UTF-8 has rules about what byte values can occur in sequence;
violations of those rules mean that the data isn't valid UTF-8.
This particular error says that the database received a byte with
the value 0xa3 (163) in a sequence of bytes that wasn't valid UTF-8.

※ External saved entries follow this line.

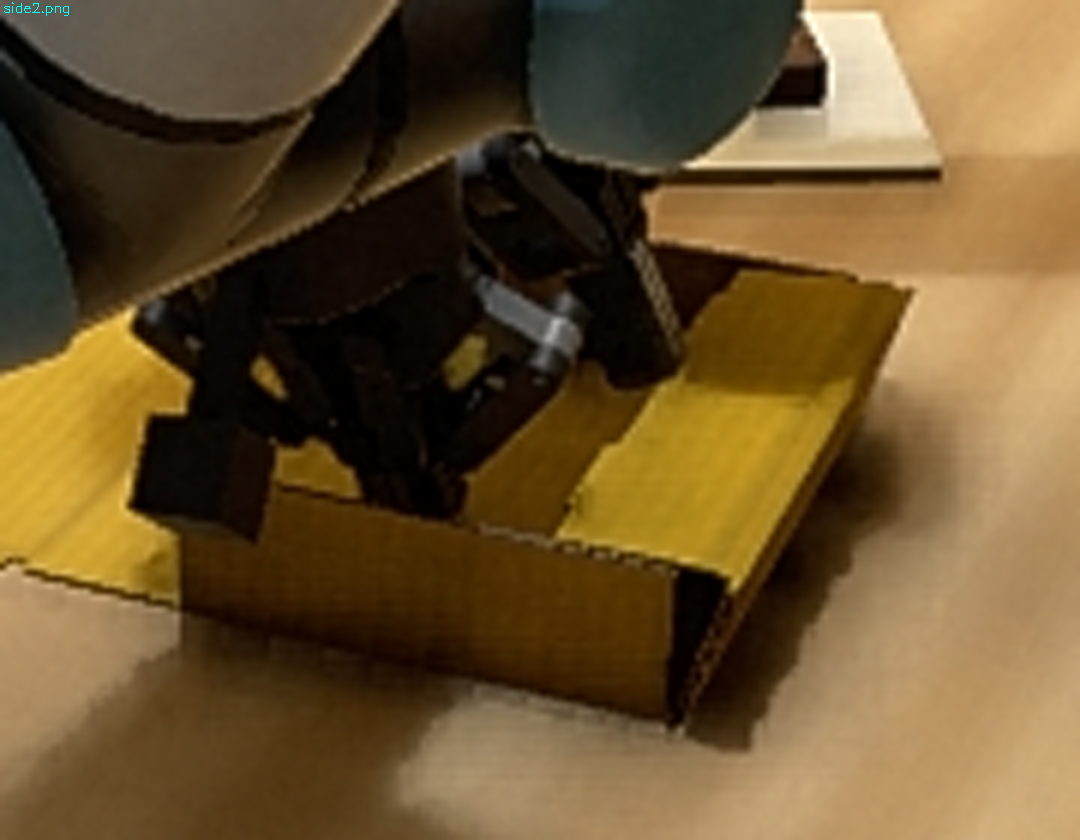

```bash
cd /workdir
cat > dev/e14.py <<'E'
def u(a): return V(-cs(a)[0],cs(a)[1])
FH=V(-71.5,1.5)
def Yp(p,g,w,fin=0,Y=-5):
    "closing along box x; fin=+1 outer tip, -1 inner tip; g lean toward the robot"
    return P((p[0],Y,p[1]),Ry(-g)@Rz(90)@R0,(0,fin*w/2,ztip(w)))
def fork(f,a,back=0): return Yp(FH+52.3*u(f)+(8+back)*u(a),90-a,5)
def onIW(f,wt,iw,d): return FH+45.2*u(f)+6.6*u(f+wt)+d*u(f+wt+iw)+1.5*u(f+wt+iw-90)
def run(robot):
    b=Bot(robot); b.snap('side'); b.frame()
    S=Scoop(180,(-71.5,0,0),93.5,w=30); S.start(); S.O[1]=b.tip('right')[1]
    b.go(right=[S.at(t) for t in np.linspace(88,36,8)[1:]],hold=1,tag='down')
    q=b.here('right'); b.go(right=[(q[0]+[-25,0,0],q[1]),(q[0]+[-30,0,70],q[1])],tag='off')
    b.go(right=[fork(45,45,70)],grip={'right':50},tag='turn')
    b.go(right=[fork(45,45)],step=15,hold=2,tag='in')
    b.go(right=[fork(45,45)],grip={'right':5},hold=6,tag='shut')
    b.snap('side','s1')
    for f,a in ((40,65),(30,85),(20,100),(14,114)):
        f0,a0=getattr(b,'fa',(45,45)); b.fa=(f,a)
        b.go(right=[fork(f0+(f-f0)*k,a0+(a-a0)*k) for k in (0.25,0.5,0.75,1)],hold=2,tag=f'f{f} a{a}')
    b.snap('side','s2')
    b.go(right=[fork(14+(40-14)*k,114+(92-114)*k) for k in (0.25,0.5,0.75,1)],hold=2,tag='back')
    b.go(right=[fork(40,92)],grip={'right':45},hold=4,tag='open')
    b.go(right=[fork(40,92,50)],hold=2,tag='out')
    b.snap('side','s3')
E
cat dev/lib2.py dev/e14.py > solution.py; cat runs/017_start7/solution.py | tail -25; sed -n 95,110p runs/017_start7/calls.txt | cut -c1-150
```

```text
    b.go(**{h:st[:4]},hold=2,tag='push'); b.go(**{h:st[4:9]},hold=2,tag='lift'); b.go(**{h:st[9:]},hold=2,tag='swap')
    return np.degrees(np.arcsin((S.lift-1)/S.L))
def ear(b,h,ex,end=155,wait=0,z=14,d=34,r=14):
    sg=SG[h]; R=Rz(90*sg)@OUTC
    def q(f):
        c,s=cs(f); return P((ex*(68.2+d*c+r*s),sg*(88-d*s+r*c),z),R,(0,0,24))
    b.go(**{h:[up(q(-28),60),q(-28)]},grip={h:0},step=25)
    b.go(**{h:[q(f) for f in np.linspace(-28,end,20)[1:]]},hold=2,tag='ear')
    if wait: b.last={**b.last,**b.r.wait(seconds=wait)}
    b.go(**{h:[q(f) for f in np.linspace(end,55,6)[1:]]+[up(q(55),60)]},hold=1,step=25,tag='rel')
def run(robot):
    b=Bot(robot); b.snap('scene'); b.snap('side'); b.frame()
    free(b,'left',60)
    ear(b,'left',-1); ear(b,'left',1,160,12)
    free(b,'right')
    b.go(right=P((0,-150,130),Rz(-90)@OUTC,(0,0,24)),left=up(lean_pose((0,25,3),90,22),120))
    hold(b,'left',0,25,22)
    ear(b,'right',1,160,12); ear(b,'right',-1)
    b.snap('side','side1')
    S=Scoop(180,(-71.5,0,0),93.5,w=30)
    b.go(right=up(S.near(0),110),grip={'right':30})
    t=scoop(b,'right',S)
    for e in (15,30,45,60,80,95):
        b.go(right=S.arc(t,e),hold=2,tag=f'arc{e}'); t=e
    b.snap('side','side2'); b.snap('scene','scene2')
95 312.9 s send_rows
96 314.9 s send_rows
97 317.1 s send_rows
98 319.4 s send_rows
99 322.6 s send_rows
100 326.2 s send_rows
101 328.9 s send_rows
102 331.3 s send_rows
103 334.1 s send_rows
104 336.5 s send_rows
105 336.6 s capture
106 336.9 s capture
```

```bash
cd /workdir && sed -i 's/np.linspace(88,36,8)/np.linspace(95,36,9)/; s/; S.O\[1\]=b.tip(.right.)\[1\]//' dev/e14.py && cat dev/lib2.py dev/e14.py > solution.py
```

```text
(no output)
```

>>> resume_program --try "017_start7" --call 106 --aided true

The UTF-8 byte sequence for the pound sign (£) is 0xc2 0xa3.  If
Garry got this error (I don't know if he did; I was asking) then
the byte 0xa3 must have appeared in some other sequence that wasn't
valid UTF-8.  The usual reason for that is that the data is in some
encoding other than UTF-8.

Common encodings for Western European languages are Latin-1
(ISO-8859-1), Latin-9 (ISO-8859-15), and Windows-1252.  All three
of these encodings use a lone 0xa3 to represent the pound sign.  If
the data has a pound sign as 0xa3 and the database complains that
it isn't part of a valid UTF-8 sequence then the data is likely to
be in one of these other encodings.

--
Michael Fuhr

Re: UTF8 encoding problem

From
Garry Saddington
Date:
On Wednesday 18 June 2008 14:00, Michael Fuhr wrote:
> On Wed, Jun 18, 2008 at 08:25:07AM +0200, Giorgio Valoti wrote:
> > On 18/giu/08, at 03:04, Michael Fuhr wrote:
> > > Is the data UTF-8?  If the error is 'invalid byte sequence for
> > > encoding "UTF8": 0xa3' then you probably need to set client_encoding
> > > to latin1, latin9, or win1252.
> >
> > Why?
>
> UTF-8 has rules about what byte values can occur in sequence;
> violations of those rules mean that the data isn't valid UTF-8.
> This particular error says that the database received a byte with
> the value 0xa3 (163) in a sequence of bytes that wasn't valid UTF-8.
>
> The UTF-8 byte sequence for the pound sign (£) is 0xc2 0xa3.  If
> Garry got this error (I don't know if he did; I was asking) then
> the byte 0xa3 must have appeared in some other sequence that wasn't
> valid UTF-8.  The usual reason for that is that the data is in some
> encoding other than UTF-8.
>
> Common encodings for Western European languages are Latin-1
> (ISO-8859-1), Latin-9 (ISO-8859-15), and Windows-1252.  All three
> of these encodings use a lone 0xa3 to represent the pound sign.  If
> the data has a pound sign as 0xa3 and the database complains that
> it isn't part of a valid UTF-8 sequence then the data is likely to
> be in one of these other encodings.
>
Thanks, I have traced it to a client_encoding problem and set it to latin1
which has cured the problem.
regards
garry

Re: UTF8 encoding problem

From
Giorgio Valoti
Date:
On 18/giu/08, at 15:00, Michael Fuhr wrote:

> On Wed, Jun 18, 2008 at 08:25:07AM +0200, Giorgio Valoti wrote:
>> On 18/giu/08, at 03:04, Michael Fuhr wrote:
>>> Is the data UTF-8?  If the error is 'invalid byte sequence for
>>> encoding "UTF8": 0xa3' then you probably need to set client_encoding
>>> to latin1, latin9, or win1252.
>>
>> Why?
>
> UTF-8 has rules about what byte values can occur in sequence;
> violations of those rules mean that the data isn't valid UTF-8.
> This particular error says that the database received a byte with
> the value 0xa3 (163) in a sequence of bytes that wasn't valid UTF-8.
>
> The UTF-8 byte sequence for the pound sign (£) is 0xc2 0xa3.  If
> Garry got this error (I don't know if he did; I was asking) then
> the byte 0xa3 must have appeared in some other sequence that wasn't
> valid UTF-8.  The usual reason for that is that the data is in some
> encoding other than UTF-8.
>
> Common encodings for Western European languages are Latin-1
> (ISO-8859-1), Latin-9 (ISO-8859-15), and Windows-1252.  All three
> of these encodings use a lone 0xa3 to represent the pound sign.  If
> the data has a pound sign as 0xa3 and the database complains that
> it isn't part of a valid UTF-8 sequence then the data is likely to
> be in one of these other encodings.

Much clearer now, thank you Michael.